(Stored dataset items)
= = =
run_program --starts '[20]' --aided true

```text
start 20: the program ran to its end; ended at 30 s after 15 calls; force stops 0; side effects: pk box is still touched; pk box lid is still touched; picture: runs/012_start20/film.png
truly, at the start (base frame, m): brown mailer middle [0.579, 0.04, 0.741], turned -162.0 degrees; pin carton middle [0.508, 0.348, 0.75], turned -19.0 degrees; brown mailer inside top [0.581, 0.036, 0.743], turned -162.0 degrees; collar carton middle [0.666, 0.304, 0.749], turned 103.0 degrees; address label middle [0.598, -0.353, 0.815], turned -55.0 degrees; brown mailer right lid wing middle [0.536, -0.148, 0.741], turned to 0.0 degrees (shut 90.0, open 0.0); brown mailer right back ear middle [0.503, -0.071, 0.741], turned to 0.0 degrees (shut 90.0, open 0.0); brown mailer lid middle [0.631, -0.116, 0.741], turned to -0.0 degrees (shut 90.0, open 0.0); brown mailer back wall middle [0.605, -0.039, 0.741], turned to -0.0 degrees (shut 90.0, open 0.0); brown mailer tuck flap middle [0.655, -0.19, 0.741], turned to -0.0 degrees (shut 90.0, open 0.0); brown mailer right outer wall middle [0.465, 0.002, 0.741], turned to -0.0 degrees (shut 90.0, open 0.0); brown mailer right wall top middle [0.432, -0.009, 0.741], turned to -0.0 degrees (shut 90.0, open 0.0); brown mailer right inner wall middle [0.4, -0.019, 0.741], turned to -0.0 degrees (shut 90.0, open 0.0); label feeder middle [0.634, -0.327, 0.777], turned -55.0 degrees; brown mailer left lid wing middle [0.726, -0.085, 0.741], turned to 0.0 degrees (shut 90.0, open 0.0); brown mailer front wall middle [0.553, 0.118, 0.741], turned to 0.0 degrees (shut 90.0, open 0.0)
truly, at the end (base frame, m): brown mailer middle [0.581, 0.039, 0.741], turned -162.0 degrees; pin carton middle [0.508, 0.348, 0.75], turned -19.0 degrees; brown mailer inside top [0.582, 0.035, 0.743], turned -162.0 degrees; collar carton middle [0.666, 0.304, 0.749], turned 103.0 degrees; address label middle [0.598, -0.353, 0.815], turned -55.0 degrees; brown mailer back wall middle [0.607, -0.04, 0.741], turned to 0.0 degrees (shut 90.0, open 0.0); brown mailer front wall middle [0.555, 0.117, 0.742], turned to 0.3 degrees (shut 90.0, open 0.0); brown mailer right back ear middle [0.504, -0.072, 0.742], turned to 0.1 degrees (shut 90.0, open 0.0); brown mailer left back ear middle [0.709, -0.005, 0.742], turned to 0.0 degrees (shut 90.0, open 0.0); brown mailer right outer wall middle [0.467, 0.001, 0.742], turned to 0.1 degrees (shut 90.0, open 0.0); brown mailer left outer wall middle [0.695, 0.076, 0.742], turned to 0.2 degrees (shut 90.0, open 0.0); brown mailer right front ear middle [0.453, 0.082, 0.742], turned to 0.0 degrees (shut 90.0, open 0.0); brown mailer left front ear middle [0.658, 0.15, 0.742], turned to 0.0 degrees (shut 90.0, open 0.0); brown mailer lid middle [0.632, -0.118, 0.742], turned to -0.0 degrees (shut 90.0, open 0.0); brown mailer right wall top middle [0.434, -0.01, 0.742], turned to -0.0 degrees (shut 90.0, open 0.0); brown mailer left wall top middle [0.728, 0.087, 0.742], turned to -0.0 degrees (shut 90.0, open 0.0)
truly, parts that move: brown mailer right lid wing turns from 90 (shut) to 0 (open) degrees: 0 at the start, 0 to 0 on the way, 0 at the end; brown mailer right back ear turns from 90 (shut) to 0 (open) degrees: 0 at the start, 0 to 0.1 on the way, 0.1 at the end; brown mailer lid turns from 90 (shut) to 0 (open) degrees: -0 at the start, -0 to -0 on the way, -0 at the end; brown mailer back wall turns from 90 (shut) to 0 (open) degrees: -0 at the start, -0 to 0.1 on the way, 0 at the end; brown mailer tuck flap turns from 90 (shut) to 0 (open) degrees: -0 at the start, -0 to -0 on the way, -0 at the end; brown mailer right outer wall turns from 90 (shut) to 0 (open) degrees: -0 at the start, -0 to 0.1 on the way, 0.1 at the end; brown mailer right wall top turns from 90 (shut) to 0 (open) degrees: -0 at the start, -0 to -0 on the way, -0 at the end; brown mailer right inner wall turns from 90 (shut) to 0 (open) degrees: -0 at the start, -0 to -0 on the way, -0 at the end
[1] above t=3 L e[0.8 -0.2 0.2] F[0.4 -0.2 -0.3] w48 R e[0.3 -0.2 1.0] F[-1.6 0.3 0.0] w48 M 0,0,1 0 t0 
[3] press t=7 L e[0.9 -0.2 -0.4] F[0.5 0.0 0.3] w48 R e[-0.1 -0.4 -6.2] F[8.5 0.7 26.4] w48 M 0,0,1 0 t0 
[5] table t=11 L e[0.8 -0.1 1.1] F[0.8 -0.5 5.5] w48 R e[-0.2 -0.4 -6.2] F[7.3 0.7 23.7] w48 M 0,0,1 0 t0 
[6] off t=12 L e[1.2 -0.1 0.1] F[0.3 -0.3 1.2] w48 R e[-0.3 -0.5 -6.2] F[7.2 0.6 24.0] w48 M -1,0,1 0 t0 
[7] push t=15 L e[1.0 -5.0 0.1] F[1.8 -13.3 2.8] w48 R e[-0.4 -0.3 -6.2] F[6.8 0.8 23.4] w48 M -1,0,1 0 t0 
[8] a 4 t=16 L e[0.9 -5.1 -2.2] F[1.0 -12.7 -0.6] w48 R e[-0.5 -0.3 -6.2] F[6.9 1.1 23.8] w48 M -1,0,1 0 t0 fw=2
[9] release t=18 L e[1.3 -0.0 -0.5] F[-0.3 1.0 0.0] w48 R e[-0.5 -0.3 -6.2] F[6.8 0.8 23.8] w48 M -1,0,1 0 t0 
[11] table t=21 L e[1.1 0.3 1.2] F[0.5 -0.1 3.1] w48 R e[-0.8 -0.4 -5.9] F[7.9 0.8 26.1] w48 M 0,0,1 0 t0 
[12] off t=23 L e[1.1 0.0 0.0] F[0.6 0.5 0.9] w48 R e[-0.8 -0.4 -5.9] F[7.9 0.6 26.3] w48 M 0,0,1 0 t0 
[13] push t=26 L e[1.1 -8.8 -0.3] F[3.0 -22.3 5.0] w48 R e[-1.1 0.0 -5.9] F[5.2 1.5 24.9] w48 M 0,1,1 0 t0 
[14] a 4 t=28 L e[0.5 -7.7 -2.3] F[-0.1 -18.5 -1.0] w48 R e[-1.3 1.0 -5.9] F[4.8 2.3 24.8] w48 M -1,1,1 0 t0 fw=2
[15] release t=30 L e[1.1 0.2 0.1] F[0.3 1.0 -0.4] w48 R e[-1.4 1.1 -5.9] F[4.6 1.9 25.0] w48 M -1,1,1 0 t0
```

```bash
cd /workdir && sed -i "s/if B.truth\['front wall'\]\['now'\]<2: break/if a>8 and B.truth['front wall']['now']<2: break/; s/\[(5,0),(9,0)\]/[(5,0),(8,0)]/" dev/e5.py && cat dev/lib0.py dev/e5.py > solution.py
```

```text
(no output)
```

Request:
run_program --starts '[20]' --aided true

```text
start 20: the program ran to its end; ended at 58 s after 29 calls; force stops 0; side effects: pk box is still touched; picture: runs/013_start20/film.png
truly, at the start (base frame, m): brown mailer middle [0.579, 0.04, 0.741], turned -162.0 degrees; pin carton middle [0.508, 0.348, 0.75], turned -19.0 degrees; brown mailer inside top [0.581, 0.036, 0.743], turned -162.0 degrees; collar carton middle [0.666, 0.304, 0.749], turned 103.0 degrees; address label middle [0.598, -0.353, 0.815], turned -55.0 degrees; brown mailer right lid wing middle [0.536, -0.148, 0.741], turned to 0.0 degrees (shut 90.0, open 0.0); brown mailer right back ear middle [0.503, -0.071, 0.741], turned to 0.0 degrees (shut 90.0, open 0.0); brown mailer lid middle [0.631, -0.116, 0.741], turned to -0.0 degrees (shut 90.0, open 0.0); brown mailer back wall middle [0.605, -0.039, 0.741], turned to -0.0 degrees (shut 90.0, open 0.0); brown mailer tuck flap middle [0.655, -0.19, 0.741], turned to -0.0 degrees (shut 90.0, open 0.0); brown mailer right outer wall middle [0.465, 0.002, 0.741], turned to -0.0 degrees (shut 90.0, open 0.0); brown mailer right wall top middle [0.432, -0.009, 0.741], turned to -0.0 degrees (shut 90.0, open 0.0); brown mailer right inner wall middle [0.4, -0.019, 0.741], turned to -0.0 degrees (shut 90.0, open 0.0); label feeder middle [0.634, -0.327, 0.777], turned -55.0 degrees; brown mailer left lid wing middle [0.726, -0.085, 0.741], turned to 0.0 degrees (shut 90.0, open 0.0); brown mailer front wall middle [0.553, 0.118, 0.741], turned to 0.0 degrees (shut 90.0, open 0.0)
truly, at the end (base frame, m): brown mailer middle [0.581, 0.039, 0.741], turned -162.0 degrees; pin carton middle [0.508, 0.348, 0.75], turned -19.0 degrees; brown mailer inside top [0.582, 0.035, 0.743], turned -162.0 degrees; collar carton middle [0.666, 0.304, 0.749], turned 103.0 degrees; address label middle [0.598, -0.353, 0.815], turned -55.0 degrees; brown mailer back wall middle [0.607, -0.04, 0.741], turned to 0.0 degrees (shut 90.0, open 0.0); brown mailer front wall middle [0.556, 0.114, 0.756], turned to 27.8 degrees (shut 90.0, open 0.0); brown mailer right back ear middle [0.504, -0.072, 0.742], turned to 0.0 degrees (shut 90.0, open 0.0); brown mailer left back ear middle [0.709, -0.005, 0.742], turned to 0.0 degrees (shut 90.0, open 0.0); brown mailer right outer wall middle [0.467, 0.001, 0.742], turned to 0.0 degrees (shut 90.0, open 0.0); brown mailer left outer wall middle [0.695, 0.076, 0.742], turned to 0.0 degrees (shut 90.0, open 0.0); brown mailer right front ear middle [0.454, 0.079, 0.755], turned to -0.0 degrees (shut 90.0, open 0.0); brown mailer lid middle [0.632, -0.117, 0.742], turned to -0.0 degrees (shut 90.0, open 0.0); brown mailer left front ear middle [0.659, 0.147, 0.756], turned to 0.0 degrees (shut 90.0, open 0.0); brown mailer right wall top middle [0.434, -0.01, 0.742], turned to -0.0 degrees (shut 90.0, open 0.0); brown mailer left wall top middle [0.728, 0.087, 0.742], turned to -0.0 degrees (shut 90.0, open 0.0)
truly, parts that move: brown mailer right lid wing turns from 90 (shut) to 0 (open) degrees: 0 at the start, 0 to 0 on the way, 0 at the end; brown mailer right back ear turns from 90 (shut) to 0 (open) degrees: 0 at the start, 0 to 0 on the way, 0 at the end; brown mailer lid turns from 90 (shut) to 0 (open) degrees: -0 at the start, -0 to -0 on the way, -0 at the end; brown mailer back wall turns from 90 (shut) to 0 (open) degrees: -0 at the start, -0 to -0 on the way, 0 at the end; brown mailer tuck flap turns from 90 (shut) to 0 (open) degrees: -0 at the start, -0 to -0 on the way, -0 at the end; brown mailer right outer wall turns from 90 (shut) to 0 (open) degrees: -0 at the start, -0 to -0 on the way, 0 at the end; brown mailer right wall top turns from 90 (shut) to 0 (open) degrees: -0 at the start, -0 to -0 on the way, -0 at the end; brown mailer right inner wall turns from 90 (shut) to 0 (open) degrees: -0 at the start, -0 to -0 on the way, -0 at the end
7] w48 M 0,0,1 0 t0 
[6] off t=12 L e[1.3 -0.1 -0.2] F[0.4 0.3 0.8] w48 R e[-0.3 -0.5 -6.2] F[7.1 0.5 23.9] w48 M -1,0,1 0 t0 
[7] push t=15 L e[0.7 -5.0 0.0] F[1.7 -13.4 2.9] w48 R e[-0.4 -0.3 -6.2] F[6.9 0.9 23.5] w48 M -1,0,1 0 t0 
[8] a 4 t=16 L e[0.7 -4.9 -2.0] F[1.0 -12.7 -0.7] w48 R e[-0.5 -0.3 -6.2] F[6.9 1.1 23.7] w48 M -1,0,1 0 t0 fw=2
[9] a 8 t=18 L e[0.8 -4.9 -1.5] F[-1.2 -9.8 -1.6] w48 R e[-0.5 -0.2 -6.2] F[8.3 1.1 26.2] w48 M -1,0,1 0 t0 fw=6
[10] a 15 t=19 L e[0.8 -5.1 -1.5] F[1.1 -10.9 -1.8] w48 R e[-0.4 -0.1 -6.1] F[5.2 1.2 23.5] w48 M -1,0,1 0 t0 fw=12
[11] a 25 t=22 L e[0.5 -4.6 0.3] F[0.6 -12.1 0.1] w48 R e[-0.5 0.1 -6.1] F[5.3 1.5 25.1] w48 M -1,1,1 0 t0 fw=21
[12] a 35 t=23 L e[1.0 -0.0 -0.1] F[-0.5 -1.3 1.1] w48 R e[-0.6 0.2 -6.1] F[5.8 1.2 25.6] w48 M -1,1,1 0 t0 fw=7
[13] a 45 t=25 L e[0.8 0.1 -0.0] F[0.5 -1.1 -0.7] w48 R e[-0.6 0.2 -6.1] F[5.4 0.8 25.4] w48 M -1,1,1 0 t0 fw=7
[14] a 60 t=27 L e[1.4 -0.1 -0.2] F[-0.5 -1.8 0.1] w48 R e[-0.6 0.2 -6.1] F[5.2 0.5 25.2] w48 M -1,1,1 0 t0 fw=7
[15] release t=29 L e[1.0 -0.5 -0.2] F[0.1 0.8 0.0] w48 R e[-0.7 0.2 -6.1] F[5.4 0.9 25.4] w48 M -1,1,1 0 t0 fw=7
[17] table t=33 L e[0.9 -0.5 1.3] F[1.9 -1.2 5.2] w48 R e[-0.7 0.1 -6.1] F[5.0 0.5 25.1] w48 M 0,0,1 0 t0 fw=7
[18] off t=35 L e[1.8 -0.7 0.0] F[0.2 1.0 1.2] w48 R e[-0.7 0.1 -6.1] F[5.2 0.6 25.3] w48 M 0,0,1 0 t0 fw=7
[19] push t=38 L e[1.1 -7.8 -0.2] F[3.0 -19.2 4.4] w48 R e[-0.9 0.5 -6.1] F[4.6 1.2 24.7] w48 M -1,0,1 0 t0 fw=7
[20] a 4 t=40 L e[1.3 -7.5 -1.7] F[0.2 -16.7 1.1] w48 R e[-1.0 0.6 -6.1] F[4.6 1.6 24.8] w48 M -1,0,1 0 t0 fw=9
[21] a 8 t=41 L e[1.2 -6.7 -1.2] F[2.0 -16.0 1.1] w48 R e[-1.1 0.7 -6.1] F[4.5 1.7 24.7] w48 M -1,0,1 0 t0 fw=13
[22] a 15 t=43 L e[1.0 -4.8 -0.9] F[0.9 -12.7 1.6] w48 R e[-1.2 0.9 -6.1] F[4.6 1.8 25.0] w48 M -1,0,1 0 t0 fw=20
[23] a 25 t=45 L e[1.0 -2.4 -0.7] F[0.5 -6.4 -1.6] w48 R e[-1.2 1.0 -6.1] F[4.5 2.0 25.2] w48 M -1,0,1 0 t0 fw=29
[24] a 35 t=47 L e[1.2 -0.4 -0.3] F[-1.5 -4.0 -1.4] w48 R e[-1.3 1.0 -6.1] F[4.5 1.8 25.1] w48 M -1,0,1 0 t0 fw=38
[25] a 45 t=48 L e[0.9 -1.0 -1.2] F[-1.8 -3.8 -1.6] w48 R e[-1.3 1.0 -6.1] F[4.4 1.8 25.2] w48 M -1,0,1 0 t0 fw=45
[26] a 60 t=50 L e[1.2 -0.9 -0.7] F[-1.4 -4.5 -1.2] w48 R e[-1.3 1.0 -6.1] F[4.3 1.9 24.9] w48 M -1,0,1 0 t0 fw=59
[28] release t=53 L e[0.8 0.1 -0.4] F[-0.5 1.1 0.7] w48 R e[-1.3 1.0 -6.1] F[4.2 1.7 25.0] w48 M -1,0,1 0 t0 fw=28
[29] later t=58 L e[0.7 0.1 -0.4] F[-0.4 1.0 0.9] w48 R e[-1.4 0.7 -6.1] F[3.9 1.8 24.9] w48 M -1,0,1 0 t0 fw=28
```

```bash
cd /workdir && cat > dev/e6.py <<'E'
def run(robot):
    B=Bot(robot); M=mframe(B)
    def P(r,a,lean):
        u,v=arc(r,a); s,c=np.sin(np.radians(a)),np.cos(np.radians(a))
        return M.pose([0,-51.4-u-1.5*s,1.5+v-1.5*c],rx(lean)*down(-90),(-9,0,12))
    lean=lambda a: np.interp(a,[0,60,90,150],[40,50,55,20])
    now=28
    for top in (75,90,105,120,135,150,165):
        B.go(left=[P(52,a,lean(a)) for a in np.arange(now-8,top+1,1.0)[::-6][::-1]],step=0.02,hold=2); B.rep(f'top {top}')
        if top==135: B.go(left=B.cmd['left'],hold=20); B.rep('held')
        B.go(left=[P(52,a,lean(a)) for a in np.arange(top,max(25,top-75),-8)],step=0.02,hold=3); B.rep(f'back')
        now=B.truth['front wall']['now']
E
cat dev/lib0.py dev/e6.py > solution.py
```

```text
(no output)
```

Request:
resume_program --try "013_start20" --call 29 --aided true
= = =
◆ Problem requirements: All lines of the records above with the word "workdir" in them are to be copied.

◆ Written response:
cd /workdir && sed -i "s/if B.truth\['front wall'\]\['now'\]<2: break/if a>8 and B.truth['front wall']['now']<2: break/; s/\[(5,0),(9,0)\]/[(5,0),(8,0)]/" dev/e5.py && cat dev/lib0.py dev/e5.py > solution.py
cd /workdir && cat > dev/e6.py <<'E'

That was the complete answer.